Меня втолкнули в барак и захлопнули за спиной дверь. Я успел увидеть огромное помещение, погруженное в полумрак. Единственная маленькая электролампочка едва его освещала. Вдоль стен стояли двухэтажные нары, между которыми бродили люди. В полумраке они были похожи на тени. В бараке стоял тошнотворный запах.

Не успел я как следует осмотреться, как на меня накинулись «шакалы», сбили с ног, стащили бушлат и шапку. Выбравшись из свалки этих животных, я шмыгнул под нары. «Шакалы», потеряв меня из виду, вскоре успокоились.

До развода пришлось лежать под нарами. Я видел, как в барак пришли разводящий, нарядчик, старшина лагеря. Они вызывали зэков по списку, и те выходили из барака во двор. Потом пришли санитары, врачи. Они забрали доходяг, и в бараке остались только лежачие. Остался и я. Выкарабкавшись из укрытия, я сел на нары. На дворе светает, рождается новый день. «Что день грядущий мне готовит?»

В барак входит мальчишка лет шестнадцати и идет прямо ко мне. Нары, под которыми я провел ночь, были его. Завязался разговор. Я узнал, что мальчишка из Латвии.

 

- 40 -

Отца его раскулачили и куда-то сослали, а всю семью выселили из дома и многих осудили. Ему дали восемь лет и пять поражения в правах и привезли на Колыму. В лагере он недавно, у неге еще весь срок впереди. Работать поставили его на кухню. Работать приходится ночью, убирать, мыть, заготавливать дрова для плиты, воду для приготовления пищи.

В разговоре мальчишка спрашивает меня: «Дядя, вы жестянщиком сможете работать? На кухне нужно обить жестью плиту, а в лагере нет специалиста. Печка обмазана глиной и постоянно осыпается, на кухне грязь. Есть консервные банки, которыми и нужно обить печь. Инструмент есть. Если вы сможете, я скажу завтра нарядчику».

Вспомнил я своего дядю-горбуна. По своей болезни работать на заводе он не мог и поэтому кормился, как мог: чинил ведра, тазы, чайники, делал формы для выпечки хлеба, противни из жести. Будучи пацаном, я помогал ему и кое-чему научился, но прошло много времени. Этим делом я с тех пор не занимался. И все-таки решил попробовать. Терять было нечего.

Парнишка передал нарядчику, что есть специалист, и на другой день утром пришел за мной староста лагеря. Пришли на кухню. Меня ждут старший повар и начальник лагеря. Начали спрашивать, что я за мастер и смогу ли сделать эту работу. Я сказал, что когда-то занимался жестяным делом, и начальник лагеря проговорил: «Ну ладно, приступай к делу».

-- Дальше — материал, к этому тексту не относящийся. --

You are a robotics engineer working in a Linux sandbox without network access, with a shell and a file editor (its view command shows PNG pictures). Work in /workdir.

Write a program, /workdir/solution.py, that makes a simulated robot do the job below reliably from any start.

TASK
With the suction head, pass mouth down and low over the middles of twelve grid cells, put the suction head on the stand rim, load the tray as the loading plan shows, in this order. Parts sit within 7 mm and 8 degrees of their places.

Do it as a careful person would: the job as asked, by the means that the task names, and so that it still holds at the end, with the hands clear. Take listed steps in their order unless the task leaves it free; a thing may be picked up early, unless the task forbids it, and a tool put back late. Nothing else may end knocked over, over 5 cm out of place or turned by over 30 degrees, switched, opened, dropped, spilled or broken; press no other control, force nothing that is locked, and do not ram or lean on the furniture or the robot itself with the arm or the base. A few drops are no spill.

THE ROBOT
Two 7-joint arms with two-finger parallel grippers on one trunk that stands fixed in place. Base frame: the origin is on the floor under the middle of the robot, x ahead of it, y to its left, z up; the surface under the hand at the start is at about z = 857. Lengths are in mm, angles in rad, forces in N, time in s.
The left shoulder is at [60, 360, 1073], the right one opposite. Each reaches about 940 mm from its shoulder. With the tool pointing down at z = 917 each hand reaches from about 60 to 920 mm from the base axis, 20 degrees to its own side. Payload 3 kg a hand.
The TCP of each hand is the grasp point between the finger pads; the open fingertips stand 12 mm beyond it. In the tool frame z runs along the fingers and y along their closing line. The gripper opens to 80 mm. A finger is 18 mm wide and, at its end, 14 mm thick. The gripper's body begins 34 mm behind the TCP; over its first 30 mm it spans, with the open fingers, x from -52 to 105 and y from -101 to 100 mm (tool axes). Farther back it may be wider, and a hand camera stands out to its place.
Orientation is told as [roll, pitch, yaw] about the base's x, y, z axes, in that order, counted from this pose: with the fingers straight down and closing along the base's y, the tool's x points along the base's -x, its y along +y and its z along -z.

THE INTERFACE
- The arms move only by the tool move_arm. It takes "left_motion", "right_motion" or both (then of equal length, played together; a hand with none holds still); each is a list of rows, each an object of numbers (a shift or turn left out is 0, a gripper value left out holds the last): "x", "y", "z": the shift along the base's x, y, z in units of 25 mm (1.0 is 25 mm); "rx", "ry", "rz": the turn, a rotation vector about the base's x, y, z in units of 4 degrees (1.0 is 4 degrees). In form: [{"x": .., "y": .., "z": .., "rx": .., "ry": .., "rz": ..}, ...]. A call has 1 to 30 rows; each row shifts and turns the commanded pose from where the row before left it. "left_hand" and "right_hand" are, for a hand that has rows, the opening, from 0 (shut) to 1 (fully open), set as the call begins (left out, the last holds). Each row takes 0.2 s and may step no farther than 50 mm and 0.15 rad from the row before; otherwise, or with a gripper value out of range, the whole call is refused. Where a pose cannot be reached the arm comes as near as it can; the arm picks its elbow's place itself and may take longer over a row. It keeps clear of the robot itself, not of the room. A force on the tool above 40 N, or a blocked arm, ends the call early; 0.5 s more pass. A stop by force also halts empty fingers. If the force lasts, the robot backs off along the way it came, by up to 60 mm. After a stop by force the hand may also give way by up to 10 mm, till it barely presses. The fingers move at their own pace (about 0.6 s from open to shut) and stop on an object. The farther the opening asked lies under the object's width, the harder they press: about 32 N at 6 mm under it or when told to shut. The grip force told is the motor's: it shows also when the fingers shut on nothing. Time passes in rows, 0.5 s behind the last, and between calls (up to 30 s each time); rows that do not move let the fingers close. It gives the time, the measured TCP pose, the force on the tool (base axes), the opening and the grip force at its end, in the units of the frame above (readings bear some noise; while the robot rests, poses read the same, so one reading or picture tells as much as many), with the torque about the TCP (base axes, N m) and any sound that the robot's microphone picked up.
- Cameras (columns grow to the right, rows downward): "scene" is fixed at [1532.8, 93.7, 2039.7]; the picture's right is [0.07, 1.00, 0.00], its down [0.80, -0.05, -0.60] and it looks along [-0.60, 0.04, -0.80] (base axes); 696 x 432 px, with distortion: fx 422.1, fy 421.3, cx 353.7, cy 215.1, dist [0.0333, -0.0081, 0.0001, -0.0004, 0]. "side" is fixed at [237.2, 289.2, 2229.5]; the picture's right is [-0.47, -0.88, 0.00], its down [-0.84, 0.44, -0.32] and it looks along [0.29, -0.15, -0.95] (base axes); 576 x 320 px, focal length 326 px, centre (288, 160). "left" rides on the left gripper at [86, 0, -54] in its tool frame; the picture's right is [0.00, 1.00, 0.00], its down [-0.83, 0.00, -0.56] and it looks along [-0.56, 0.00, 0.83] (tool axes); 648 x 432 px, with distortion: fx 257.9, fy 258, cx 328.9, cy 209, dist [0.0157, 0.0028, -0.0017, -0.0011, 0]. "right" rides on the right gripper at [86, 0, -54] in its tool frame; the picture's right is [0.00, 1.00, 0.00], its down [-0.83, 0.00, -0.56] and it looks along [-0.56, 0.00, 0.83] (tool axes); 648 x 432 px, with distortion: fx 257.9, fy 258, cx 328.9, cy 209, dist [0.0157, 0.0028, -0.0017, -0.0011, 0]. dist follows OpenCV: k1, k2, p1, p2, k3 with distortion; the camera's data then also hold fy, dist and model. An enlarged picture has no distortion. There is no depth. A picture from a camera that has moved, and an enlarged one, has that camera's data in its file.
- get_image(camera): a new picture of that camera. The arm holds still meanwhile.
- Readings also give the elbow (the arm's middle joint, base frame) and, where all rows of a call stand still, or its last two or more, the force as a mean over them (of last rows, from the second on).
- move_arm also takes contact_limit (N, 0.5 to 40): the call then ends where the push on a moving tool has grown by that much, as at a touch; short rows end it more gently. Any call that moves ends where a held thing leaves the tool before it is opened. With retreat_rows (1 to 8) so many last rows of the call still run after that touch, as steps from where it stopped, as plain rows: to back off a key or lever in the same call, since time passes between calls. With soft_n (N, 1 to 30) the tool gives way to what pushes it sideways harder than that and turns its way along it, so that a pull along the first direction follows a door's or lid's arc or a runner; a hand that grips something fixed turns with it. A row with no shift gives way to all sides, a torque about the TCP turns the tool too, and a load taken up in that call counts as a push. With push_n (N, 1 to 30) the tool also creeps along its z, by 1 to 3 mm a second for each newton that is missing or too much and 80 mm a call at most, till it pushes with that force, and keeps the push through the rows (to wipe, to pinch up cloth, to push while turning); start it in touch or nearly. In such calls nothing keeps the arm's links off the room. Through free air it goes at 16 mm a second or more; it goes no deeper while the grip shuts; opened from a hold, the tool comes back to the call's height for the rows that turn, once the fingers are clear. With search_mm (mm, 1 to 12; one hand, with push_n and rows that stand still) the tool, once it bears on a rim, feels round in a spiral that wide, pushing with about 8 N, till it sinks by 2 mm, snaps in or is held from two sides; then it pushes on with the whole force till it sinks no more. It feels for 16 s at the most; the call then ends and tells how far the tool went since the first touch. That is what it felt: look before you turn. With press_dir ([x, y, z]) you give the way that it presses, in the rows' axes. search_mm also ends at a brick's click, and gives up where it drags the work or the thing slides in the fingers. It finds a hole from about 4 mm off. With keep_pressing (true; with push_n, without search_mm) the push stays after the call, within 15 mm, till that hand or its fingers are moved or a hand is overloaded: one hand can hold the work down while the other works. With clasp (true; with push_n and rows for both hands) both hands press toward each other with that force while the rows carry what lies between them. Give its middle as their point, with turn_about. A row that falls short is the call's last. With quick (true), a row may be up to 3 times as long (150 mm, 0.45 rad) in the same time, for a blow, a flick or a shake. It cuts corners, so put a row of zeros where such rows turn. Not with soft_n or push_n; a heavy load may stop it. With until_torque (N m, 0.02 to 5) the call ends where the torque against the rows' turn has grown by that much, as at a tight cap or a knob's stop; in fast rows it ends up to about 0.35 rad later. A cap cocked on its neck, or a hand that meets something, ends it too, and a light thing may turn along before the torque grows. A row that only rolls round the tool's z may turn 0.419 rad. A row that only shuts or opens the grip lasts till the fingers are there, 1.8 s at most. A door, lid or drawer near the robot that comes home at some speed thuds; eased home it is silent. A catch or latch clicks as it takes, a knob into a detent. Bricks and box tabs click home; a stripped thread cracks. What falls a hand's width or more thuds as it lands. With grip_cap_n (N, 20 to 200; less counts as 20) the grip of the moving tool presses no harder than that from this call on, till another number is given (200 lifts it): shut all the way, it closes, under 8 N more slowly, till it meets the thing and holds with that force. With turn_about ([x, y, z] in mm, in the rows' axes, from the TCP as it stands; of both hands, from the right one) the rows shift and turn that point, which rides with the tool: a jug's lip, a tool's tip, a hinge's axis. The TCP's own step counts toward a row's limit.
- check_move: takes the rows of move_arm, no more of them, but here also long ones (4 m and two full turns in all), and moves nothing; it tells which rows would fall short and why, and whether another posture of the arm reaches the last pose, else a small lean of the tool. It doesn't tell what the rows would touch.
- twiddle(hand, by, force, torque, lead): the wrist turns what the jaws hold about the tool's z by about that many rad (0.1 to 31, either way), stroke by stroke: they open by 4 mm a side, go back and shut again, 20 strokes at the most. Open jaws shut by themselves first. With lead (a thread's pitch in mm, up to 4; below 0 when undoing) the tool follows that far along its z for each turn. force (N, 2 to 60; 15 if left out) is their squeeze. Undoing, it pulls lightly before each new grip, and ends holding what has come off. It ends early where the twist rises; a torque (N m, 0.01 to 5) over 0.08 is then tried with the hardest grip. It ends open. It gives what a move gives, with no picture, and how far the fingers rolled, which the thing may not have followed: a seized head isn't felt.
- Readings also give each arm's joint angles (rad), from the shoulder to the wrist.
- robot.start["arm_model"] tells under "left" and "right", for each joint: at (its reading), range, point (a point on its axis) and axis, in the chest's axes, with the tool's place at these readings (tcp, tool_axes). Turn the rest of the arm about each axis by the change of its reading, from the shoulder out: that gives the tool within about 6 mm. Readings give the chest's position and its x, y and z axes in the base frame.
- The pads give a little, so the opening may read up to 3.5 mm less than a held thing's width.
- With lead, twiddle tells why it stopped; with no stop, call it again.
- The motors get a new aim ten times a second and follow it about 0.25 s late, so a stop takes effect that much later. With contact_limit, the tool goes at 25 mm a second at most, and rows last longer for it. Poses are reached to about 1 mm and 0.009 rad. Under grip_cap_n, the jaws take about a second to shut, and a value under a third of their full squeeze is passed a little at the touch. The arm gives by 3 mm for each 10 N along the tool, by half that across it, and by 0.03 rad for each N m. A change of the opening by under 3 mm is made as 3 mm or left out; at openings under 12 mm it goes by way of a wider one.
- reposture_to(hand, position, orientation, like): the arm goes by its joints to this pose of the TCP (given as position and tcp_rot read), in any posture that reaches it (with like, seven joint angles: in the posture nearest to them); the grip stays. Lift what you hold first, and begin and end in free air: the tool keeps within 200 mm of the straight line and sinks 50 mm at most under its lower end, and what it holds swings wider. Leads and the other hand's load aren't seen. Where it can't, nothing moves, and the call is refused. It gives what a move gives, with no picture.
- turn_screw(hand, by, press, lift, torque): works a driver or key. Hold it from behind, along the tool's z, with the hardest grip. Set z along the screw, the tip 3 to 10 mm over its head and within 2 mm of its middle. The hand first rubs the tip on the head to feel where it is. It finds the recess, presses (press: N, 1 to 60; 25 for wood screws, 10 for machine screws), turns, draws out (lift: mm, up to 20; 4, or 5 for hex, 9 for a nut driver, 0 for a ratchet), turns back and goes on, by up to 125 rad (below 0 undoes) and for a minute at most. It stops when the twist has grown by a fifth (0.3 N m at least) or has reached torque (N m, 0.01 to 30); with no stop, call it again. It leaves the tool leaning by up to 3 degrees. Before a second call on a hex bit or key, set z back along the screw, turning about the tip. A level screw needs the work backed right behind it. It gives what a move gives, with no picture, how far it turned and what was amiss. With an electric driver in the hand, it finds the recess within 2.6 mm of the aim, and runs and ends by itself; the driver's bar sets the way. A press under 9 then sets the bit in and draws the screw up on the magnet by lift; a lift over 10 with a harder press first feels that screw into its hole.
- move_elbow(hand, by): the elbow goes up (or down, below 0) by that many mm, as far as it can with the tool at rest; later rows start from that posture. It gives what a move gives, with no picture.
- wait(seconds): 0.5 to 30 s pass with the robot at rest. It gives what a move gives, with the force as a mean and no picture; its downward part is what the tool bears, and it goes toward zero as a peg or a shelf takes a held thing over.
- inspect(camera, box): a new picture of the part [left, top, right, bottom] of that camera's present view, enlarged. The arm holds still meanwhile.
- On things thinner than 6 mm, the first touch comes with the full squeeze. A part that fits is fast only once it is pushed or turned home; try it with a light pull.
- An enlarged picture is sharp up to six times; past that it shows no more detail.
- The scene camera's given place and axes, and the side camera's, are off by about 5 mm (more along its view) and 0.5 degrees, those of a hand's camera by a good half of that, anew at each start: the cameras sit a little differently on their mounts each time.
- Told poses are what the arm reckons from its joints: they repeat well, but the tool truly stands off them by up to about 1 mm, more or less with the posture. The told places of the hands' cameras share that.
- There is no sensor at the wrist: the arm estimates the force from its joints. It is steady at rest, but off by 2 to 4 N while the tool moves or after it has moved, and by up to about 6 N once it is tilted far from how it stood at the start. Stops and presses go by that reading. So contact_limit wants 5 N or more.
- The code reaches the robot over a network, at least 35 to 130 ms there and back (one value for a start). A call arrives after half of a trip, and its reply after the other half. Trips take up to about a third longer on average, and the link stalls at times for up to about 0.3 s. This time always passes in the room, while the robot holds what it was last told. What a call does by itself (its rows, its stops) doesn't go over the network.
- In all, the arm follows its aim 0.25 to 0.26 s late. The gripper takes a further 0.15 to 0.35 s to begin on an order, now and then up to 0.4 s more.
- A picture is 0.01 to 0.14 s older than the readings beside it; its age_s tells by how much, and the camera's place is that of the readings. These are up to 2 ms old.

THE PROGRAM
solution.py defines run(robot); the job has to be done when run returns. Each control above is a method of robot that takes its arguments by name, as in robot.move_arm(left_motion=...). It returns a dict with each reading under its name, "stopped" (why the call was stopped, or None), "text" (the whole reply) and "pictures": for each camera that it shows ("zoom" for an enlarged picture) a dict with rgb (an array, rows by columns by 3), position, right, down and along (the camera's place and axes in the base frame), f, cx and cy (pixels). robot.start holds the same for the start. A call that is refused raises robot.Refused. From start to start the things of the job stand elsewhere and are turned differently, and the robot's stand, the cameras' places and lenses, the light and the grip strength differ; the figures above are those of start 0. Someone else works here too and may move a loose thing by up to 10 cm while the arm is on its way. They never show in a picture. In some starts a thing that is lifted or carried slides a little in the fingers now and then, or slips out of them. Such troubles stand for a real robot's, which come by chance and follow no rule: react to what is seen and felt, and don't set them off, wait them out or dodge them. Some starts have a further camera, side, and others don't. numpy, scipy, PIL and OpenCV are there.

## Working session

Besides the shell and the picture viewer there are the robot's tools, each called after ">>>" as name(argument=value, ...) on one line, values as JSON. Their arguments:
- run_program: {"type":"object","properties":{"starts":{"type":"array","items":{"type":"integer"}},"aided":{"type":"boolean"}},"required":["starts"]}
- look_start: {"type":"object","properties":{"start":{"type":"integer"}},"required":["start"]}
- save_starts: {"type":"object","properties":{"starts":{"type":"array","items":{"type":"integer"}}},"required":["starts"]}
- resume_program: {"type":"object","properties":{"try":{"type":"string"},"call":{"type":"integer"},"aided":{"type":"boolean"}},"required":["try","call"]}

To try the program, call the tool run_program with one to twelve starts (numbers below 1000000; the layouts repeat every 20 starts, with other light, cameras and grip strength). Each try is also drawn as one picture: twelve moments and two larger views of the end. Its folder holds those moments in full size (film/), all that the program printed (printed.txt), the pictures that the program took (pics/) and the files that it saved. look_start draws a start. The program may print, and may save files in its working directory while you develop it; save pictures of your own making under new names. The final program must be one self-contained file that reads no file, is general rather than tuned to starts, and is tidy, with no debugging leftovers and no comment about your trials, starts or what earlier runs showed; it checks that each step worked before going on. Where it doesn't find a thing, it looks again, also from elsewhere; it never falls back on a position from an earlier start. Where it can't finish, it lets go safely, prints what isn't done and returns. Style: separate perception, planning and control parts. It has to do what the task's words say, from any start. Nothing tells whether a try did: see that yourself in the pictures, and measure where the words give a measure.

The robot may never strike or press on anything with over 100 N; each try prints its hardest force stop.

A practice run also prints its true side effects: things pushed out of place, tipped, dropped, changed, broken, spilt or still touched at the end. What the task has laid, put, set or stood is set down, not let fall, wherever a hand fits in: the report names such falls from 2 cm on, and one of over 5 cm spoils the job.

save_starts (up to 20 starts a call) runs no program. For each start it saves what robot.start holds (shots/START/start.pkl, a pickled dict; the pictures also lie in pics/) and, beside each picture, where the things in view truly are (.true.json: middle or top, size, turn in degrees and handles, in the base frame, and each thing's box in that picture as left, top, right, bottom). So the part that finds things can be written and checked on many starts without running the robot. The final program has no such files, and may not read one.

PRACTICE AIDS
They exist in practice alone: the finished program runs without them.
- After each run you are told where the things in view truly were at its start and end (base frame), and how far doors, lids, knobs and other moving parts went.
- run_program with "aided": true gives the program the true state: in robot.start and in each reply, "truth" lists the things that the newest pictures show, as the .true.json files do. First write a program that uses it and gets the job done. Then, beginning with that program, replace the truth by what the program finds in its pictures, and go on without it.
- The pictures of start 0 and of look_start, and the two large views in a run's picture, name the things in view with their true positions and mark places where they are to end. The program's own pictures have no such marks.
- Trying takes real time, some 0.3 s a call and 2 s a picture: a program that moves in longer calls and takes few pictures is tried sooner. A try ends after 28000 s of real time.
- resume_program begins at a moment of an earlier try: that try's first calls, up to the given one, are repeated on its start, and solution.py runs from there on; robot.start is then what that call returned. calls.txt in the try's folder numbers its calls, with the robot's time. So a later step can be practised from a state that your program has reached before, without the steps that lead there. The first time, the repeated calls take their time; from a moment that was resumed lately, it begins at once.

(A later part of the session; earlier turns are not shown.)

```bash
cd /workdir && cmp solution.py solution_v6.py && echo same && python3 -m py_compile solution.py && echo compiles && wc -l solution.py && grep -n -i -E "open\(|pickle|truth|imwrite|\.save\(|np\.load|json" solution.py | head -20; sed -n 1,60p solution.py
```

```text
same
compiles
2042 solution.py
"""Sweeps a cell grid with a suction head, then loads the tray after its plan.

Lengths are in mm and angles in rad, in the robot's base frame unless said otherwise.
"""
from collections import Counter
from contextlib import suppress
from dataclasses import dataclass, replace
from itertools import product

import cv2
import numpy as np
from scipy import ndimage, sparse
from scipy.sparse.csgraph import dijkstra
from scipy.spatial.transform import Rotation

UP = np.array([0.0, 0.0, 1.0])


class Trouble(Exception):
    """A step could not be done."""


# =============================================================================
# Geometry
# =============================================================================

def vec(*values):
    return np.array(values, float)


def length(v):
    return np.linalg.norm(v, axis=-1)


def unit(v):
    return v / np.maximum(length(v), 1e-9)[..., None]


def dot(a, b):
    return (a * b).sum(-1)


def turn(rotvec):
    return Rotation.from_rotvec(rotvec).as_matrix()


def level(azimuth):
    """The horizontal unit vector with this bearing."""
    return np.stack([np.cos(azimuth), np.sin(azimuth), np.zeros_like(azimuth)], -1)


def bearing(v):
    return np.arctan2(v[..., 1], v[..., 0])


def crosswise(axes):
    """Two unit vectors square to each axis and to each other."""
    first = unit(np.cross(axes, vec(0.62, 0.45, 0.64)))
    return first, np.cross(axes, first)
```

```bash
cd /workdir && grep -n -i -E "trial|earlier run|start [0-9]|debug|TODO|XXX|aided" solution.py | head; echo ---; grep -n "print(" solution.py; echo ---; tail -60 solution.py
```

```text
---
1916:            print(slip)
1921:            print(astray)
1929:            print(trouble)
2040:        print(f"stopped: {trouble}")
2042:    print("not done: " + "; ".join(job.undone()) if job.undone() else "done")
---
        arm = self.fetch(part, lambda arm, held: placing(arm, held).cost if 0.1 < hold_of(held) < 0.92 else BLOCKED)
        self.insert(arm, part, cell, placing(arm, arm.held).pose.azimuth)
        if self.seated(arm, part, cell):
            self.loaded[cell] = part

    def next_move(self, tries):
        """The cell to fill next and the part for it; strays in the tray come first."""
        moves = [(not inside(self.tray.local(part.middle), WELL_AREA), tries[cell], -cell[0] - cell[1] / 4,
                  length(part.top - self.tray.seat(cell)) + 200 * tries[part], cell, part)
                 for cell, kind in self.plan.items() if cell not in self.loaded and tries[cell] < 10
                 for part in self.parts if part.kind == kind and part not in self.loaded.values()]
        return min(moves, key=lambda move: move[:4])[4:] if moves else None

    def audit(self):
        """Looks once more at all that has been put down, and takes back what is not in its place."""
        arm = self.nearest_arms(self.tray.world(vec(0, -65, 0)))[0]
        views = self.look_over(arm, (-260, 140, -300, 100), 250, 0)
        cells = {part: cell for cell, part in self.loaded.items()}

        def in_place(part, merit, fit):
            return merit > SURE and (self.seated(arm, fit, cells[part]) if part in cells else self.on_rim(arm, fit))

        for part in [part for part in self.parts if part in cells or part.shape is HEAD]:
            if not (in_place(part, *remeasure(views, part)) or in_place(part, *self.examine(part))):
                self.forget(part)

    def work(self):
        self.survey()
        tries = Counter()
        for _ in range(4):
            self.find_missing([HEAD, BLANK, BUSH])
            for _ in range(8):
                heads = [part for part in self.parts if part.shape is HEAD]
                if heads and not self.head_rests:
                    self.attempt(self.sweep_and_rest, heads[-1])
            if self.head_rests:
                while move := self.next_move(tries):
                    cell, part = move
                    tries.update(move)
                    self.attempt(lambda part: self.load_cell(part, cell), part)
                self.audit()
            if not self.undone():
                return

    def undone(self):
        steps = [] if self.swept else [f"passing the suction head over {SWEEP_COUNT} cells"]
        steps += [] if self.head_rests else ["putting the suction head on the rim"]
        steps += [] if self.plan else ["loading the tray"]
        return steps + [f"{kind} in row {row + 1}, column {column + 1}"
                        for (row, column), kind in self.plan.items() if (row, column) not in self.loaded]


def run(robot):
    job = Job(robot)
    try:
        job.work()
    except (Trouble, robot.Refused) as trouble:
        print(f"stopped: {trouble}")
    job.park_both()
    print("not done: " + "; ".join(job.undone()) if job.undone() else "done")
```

В первую очередь повар накормил меня жареной кониной, напоил чаем, потом принес инструмент — ножницы по металлу и молоток, и я приступил к работе. Разрезал консервные банки и соединял их в листы для обивки печки. Работа шла ладно, мною были довольны.

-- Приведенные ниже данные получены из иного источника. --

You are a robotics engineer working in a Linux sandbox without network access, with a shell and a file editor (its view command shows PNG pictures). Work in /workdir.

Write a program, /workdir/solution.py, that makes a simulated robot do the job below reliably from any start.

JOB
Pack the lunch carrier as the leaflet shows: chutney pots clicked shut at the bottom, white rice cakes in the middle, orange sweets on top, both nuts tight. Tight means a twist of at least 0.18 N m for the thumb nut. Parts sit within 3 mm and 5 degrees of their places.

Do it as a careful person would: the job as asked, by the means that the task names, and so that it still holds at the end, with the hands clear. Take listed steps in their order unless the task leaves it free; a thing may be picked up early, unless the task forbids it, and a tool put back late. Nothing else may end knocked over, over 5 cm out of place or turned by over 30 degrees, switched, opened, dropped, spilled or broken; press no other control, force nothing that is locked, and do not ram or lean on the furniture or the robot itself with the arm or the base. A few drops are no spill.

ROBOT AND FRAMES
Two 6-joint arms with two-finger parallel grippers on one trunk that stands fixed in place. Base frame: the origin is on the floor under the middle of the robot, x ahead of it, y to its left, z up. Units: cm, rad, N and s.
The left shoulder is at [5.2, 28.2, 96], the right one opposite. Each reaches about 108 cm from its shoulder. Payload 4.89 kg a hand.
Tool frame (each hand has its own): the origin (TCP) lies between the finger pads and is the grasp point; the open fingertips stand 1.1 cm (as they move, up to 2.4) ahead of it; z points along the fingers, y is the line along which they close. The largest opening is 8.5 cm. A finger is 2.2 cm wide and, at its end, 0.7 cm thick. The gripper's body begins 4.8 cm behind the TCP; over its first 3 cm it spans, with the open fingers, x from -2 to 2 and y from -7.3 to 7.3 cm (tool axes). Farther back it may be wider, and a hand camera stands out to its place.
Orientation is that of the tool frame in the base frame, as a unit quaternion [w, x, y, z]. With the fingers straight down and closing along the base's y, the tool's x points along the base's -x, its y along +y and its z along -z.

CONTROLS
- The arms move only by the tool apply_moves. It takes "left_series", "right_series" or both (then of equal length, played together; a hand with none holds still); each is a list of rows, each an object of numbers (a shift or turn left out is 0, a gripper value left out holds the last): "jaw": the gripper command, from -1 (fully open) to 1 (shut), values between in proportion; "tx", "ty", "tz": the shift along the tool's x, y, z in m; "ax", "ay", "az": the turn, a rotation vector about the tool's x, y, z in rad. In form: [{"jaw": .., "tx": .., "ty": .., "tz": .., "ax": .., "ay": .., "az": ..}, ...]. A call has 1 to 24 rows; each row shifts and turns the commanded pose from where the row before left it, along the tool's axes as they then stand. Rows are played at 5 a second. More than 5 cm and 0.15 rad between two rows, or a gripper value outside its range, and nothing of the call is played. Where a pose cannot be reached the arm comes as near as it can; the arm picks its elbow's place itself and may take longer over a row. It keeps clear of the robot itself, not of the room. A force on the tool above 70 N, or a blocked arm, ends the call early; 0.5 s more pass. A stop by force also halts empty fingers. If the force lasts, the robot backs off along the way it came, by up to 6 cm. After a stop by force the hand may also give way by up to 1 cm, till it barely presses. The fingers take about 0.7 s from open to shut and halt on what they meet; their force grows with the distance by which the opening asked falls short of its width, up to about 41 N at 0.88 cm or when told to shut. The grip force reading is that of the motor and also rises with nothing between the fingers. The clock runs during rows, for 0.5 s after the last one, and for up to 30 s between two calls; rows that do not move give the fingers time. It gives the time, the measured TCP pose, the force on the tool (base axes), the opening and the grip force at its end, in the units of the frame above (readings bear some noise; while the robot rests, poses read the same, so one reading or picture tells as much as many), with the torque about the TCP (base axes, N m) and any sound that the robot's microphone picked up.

Поселили меня в бараке для бесконвойных, в котором жили мастера своего вела: повара, сапожники, слесари, плотники, парикмахеры и другая братия. Эти люди в большинстве сидели по 58-й статье. В бараке был порядок, не было воровства, насилия. Блатные тут были бессильны и жили на положении подсобной силы.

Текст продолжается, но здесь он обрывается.